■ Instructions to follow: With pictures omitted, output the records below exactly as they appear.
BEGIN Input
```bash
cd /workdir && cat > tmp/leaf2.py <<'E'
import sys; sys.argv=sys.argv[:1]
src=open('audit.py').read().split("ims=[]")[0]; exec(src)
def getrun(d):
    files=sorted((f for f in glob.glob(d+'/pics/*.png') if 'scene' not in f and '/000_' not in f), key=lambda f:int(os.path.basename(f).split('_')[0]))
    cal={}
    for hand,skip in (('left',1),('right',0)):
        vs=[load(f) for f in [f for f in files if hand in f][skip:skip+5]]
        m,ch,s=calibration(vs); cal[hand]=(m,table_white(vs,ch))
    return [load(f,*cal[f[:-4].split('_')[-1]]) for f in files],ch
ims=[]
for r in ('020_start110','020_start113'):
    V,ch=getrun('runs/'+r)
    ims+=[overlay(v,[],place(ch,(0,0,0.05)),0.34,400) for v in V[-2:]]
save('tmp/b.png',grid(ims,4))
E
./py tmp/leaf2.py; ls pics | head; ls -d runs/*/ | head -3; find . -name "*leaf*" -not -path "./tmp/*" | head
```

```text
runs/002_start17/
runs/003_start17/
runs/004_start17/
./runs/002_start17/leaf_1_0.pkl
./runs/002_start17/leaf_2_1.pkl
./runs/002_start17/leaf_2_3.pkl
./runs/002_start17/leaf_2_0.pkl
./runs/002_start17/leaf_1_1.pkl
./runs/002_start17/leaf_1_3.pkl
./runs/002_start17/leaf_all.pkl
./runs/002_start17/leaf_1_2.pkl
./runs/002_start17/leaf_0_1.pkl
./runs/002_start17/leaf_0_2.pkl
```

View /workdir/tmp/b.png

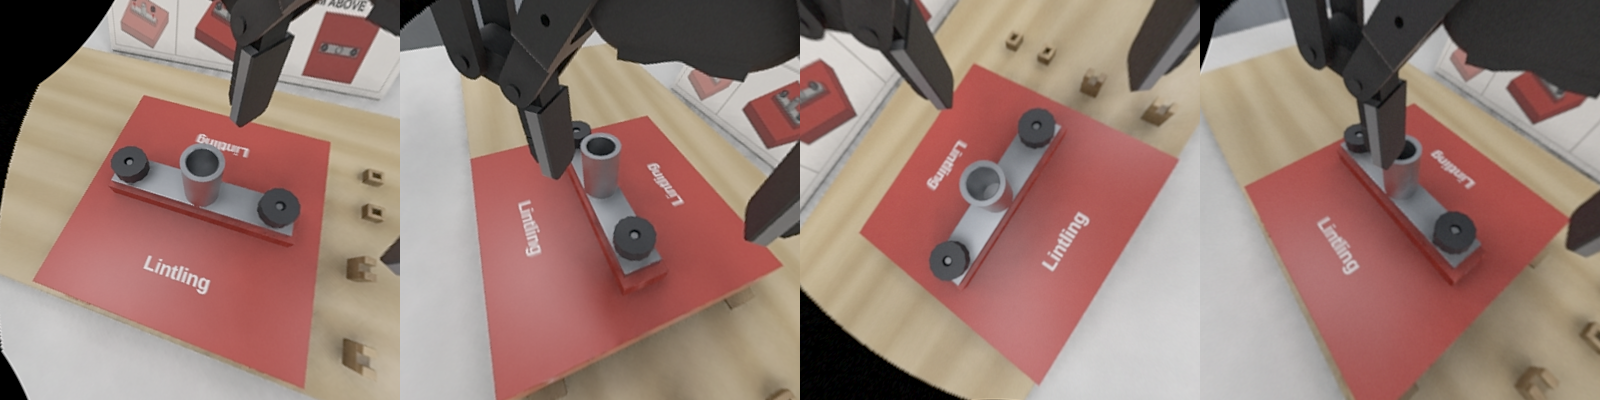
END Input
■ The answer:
```bash
cd /workdir && cat > tmp/leaf2.py <<'E'
import sys; sys.argv=sys.argv[:1]
src=open('audit.py').read().split("ims=[]")[0]; exec(src)
def getrun(d):
    files=sorted((f for f in glob.glob(d+'/pics/*.png') if 'scene' not in f and '/000_' not in f), key=lambda f:int(os.path.basename(f).split('_')[0]))
    cal={}
    for hand,skip in (('left',1),('right',0)):
        vs=[load(f) for f in [f for f in files if hand in f][skip:skip+5]]
        m,ch,s=calibration(vs); cal[hand]=(m,table_white(vs,ch))
    return [load(f,*cal[f[:-4].split('_')[-1]]) for f in files],ch
ims=[]
for r in ('020_start110','020_start113'):
    V,ch=getrun('runs/'+r)
    ims+=[overlay(v,[],place(ch,(0,0,0.05)),0.34,400) for v in V[-2:]]
save('tmp/b.png',grid(ims,4))
E
./py tmp/leaf2.py; ls pics | head; ls -d runs/*/ | head -3; find . -name "*leaf*" -not -path "./tmp/*" | head
```

```text
runs/002_start17/
runs/003_start17/
runs/004_start17/
./runs/002_start17/leaf_1_0.pkl
./runs/002_start17/leaf_2_1.pkl
./runs/002_start17/leaf_2_3.pkl
./runs/002_start17/leaf_2_0.pkl
./runs/002_start17/leaf_1_1.pkl
./runs/002_start17/leaf_1_3.pkl
./runs/002_start17/leaf_all.pkl
./runs/002_start17/leaf_1_2.pkl
./runs/002_start17/leaf_0_1.pkl
./runs/002_start17/leaf_0_2.pkl
```

View /workdir/tmp/b.png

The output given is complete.